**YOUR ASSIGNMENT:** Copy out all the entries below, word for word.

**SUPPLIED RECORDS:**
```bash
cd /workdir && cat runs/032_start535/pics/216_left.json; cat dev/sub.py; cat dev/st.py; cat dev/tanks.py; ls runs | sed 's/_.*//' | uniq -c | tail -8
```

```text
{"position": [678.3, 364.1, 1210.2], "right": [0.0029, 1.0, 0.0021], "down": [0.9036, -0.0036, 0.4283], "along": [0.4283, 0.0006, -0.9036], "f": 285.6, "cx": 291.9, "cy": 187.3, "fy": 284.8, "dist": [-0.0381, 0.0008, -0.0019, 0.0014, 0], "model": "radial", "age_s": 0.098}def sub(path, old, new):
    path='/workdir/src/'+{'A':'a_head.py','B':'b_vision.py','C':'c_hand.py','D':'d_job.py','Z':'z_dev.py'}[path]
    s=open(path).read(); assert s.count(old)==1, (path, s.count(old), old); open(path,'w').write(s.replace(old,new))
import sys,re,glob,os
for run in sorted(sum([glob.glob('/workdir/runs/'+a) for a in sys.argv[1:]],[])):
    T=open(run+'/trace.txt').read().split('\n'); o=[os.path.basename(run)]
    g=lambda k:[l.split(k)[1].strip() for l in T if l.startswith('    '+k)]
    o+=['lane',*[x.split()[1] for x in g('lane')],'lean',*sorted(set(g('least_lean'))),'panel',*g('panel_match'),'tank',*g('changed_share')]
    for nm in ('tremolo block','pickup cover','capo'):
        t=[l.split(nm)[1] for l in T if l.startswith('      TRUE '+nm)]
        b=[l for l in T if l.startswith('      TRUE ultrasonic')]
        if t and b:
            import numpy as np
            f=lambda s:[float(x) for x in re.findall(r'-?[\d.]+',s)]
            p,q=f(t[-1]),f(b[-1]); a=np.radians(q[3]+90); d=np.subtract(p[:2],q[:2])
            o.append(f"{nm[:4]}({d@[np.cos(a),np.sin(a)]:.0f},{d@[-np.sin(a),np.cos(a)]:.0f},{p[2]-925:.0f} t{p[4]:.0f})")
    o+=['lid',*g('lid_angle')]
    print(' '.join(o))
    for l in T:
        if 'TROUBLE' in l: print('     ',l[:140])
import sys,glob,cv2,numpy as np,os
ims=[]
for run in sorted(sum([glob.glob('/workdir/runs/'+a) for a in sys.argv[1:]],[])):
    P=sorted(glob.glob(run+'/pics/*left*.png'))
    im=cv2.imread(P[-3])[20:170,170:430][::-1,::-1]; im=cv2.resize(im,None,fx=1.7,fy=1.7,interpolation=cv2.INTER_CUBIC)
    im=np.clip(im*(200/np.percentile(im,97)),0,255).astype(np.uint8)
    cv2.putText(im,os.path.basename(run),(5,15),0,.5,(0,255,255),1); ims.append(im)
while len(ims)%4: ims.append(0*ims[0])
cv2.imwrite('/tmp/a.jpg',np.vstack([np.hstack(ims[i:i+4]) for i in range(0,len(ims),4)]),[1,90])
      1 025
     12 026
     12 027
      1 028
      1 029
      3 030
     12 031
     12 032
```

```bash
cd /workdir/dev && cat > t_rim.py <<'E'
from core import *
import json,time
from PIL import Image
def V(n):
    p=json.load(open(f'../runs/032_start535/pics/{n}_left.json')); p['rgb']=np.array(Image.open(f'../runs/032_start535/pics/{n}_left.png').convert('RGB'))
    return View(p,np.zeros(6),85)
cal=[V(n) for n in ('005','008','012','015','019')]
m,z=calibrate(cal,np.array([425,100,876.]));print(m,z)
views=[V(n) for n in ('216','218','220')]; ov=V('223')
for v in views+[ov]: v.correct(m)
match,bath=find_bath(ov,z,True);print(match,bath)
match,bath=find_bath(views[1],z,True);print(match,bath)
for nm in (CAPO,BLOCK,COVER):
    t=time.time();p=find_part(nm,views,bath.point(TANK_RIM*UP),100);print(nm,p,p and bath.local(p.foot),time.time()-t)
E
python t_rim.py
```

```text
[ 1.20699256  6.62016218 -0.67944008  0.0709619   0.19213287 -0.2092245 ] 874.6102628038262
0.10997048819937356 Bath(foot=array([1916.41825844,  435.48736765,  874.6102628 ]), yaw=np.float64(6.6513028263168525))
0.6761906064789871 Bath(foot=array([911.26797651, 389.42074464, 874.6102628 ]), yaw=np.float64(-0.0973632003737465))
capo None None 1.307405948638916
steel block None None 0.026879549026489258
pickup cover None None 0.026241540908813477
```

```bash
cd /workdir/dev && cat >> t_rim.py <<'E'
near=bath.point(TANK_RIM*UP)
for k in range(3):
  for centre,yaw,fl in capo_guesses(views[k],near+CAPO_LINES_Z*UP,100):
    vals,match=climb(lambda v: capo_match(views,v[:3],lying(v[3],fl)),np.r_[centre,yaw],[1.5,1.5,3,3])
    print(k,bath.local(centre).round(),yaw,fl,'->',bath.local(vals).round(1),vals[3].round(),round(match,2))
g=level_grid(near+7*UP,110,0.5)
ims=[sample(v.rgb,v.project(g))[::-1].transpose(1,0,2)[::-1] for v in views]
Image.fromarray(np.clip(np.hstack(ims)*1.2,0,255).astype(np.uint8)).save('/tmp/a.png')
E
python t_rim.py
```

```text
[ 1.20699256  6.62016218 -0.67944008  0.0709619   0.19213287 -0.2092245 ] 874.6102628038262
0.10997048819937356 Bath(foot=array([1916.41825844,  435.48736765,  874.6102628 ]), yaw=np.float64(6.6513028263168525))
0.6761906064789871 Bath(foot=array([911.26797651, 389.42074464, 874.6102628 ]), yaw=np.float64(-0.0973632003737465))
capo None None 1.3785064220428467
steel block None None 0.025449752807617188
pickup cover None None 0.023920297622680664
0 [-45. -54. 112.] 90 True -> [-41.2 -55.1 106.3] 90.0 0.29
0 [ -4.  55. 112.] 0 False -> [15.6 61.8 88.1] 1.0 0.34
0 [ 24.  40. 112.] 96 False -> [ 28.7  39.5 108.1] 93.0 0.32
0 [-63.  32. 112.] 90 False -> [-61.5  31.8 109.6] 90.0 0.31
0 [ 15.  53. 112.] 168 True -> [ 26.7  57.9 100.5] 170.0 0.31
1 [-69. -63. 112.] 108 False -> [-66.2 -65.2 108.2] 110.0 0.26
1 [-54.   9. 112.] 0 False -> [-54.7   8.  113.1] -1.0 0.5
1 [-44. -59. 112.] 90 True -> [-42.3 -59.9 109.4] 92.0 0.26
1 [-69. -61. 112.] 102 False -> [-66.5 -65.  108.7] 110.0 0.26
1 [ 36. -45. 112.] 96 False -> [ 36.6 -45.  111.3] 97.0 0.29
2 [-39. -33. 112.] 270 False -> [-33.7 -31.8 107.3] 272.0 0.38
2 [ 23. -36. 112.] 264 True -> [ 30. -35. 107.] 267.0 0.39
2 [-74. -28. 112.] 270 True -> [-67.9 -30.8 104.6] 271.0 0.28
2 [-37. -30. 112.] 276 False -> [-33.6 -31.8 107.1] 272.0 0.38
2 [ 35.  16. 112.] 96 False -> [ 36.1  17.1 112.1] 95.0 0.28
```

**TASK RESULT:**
```bash
cd /workdir && cat runs/032_start535/pics/216_left.json; cat dev/sub.py; cat dev/st.py; cat dev/tanks.py; ls runs | sed 's/_.*//' | uniq -c | tail -8
```

```text
{"position": [678.3, 364.1, 1210.2], "right": [0.0029, 1.0, 0.0021], "down": [0.9036, -0.0036, 0.4283], "along": [0.4283, 0.0006, -0.9036], "f": 285.6, "cx": 291.9, "cy": 187.3, "fy": 284.8, "dist": [-0.0381, 0.0008, -0.0019, 0.0014, 0], "model": "radial", "age_s": 0.098}def sub(path, old, new):
    path='/workdir/src/'+{'A':'a_head.py','B':'b_vision.py','C':'c_hand.py','D':'d_job.py','Z':'z_dev.py'}[path]
    s=open(path).read(); assert s.count(old)==1, (path, s.count(old), old); open(path,'w').write(s.replace(old,new))
import sys,re,glob,os
for run in sorted(sum([glob.glob('/workdir/runs/'+a) for a in sys.argv[1:]],[])):
    T=open(run+'/trace.txt').read().split('\n'); o=[os.path.basename(run)]
    g=lambda k:[l.split(k)[1].strip() for l in T if l.startswith('    '+k)]
    o+=['lane',*[x.split()[1] for x in g('lane')],'lean',*sorted(set(g('least_lean'))),'panel',*g('panel_match'),'tank',*g('changed_share')]
    for nm in ('tremolo block','pickup cover','capo'):
        t=[l.split(nm)[1] for l in T if l.startswith('      TRUE '+nm)]
        b=[l for l in T if l.startswith('      TRUE ultrasonic')]
        if t and b:
            import numpy as np
            f=lambda s:[float(x) for x in re.findall(r'-?[\d.]+',s)]
            p,q=f(t[-1]),f(b[-1]); a=np.radians(q[3]+90); d=np.subtract(p[:2],q[:2])
            o.append(f"{nm[:4]}({d@[np.cos(a),np.sin(a)]:.0f},{d@[-np.sin(a),np.cos(a)]:.0f},{p[2]-925:.0f} t{p[4]:.0f})")
    o+=['lid',*g('lid_angle')]
    print(' '.join(o))
    for l in T:
        if 'TROUBLE' in l: print('     ',l[:140])
import sys,glob,cv2,numpy as np,os
ims=[]
for run in sorted(sum([glob.glob('/workdir/runs/'+a) for a in sys.argv[1:]],[])):
    P=sorted(glob.glob(run+'/pics/*left*.png'))
    im=cv2.imread(P[-3])[20:170,170:430][::-1,::-1]; im=cv2.resize(im,None,fx=1.7,fy=1.7,interpolation=cv2.INTER_CUBIC)
    im=np.clip(im*(200/np.percentile(im,97)),0,255).astype(np.uint8)
    cv2.putText(im,os.path.basename(run),(5,15),0,.5,(0,255,255),1); ims.append(im)
while len(ims)%4: ims.append(0*ims[0])
cv2.imwrite('/tmp/a.jpg',np.vstack([np.hstack(ims[i:i+4]) for i in range(0,len(ims),4)]),[1,90])
      1 025
     12 026
     12 027
      1 028
      1 029
      3 030
     12 031
     12 032
```

```bash
cd /workdir/dev && cat > t_rim.py <<'E'
from core import *
import json,time
from PIL import Image
def V(n):
    p=json.load(open(f'../runs/032_start535/pics/{n}_left.json')); p['rgb']=np.array(Image.open(f'../runs/032_start535/pics/{n}_left.png').convert('RGB'))
    return View(p,np.zeros(6),85)
cal=[V(n) for n in ('005','008','012','015','019')]
m,z=calibrate(cal,np.array([425,100,876.]));print(m,z)
views=[V(n) for n in ('216','218','220')]; ov=V('223')
for v in views+[ov]: v.correct(m)
match,bath=find_bath(ov,z,True);print(match,bath)
match,bath=find_bath(views[1],z,True);print(match,bath)
for nm in (CAPO,BLOCK,COVER):
    t=time.time();p=find_part(nm,views,bath.point(TANK_RIM*UP),100);print(nm,p,p and bath.local(p.foot),time.time()-t)
E
python t_rim.py
```

```text
[ 1.20699256  6.62016218 -0.67944008  0.0709619   0.19213287 -0.2092245 ] 874.6102628038262
0.10997048819937356 Bath(foot=array([1916.41825844,  435.48736765,  874.6102628 ]), yaw=np.float64(6.6513028263168525))
0.6761906064789871 Bath(foot=array([911.26797651, 389.42074464, 874.6102628 ]), yaw=np.float64(-0.0973632003737465))
capo None None 1.307405948638916
steel block None None 0.026879549026489258
pickup cover None None 0.026241540908813477
```

```bash
cd /workdir/dev && cat >> t_rim.py <<'E'
near=bath.point(TANK_RIM*UP)
for k in range(3):
  for centre,yaw,fl in capo_guesses(views[k],near+CAPO_LINES_Z*UP,100):
    vals,match=climb(lambda v: capo_match(views,v[:3],lying(v[3],fl)),np.r_[centre,yaw],[1.5,1.5,3,3])
    print(k,bath.local(centre).round(),yaw,fl,'->',bath.local(vals).round(1),vals[3].round(),round(match,2))
g=level_grid(near+7*UP,110,0.5)
ims=[sample(v.rgb,v.project(g))[::-1].transpose(1,0,2)[::-1] for v in views]
Image.fromarray(np.clip(np.hstack(ims)*1.2,0,255).astype(np.uint8)).save('/tmp/a.png')
E
python t_rim.py
```

```text
[ 1.20699256  6.62016218 -0.67944008  0.0709619   0.19213287 -0.2092245 ] 874.6102628038262
0.10997048819937356 Bath(foot=array([1916.41825844,  435.48736765,  874.6102628 ]), yaw=np.float64(6.6513028263168525))
0.6761906064789871 Bath(foot=array([911.26797651, 389.42074464, 874.6102628 ]), yaw=np.float64(-0.0973632003737465))
capo None None 1.3785064220428467
steel block None None 0.025449752807617188
pickup cover None None 0.023920297622680664
0 [-45. -54. 112.] 90 True -> [-41.2 -55.1 106.3] 90.0 0.29
0 [ -4.  55. 112.] 0 False -> [15.6 61.8 88.1] 1.0 0.34
0 [ 24.  40. 112.] 96 False -> [ 28.7  39.5 108.1] 93.0 0.32
0 [-63.  32. 112.] 90 False -> [-61.5  31.8 109.6] 90.0 0.31
0 [ 15.  53. 112.] 168 True -> [ 26.7  57.9 100.5] 170.0 0.31
1 [-69. -63. 112.] 108 False -> [-66.2 -65.2 108.2] 110.0 0.26
1 [-54.   9. 112.] 0 False -> [-54.7   8.  113.1] -1.0 0.5
1 [-44. -59. 112.] 90 True -> [-42.3 -59.9 109.4] 92.0 0.26
1 [-69. -61. 112.] 102 False -> [-66.5 -65.  108.7] 110.0 0.26
1 [ 36. -45. 112.] 96 False -> [ 36.6 -45.  111.3] 97.0 0.29
2 [-39. -33. 112.] 270 False -> [-33.7 -31.8 107.3] 272.0 0.38
2 [ 23. -36. 112.] 264 True -> [ 30. -35. 107.] 267.0 0.39
2 [-74. -28. 112.] 270 True -> [-67.9 -30.8 104.6] 271.0 0.28
2 [-37. -30. 112.] 276 False -> [-33.6 -31.8 107.1] 272.0 0.38
2 [ 35.  16. 112.] 96 False -> [ 36.1  17.1 112.1] 95.0 0.28
```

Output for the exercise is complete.